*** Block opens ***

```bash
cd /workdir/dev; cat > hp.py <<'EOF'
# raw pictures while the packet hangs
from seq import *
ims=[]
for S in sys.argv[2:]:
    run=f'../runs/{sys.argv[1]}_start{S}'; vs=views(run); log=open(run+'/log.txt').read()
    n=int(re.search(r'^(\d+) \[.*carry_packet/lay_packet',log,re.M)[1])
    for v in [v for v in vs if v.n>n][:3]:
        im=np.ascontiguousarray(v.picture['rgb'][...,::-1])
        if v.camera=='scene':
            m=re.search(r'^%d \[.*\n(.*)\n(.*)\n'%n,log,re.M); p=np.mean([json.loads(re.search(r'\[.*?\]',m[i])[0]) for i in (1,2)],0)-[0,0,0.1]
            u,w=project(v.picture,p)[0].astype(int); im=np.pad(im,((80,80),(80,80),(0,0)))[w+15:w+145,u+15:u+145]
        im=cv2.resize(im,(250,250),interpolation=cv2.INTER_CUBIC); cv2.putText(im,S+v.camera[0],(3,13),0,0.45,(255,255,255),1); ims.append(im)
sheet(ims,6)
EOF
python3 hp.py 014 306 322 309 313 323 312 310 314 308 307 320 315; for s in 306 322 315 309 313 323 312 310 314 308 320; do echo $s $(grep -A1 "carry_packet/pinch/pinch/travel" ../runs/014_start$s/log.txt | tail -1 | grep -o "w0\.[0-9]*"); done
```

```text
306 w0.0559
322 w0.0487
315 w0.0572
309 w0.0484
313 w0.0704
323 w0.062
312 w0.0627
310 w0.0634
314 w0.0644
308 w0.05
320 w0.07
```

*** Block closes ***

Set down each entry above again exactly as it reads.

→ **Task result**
```bash
cd /workdir/dev; cat > hp.py <<'EOF'
# raw pictures while the packet hangs
from seq import *
ims=[]
for S in sys.argv[2:]:
    run=f'../runs/{sys.argv[1]}_start{S}'; vs=views(run); log=open(run+'/log.txt').read()
    n=int(re.search(r'^(\d+) \[.*carry_packet/lay_packet',log,re.M)[1])
    for v in [v for v in vs if v.n>n][:3]:
        im=np.ascontiguousarray(v.picture['rgb'][...,::-1])
        if v.camera=='scene':
            m=re.search(r'^%d \[.*\n(.*)\n(.*)\n'%n,log,re.M); p=np.mean([json.loads(re.search(r'\[.*?\]',m[i])[0]) for i in (1,2)],0)-[0,0,0.1]
            u,w=project(v.picture,p)[0].astype(int); im=np.pad(im,((80,80),(80,80),(0,0)))[w+15:w+145,u+15:u+145]
        im=cv2.resize(im,(250,250),interpolation=cv2.INTER_CUBIC); cv2.putText(im,S+v.camera[0],(3,13),0,0.45,(255,255,255),1); ims.append(im)
sheet(ims,6)
EOF
python3 hp.py 014 306 322 309 313 323 312 310 314 308 307 320 315; for s in 306 322 315 309 313 323 312 310 314 308 320; do echo $s $(grep -A1 "carry_packet/pinch/pinch/travel" ../runs/014_start$s/log.txt | tail -1 | grep -o "w0\.[0-9]*"); done
```

```text
306 w0.0559
322 w0.0487
315 w0.0572
309 w0.0484
313 w0.0704
323 w0.062
312 w0.0627
310 w0.0634
314 w0.0644
308 w0.05
320 w0.07
```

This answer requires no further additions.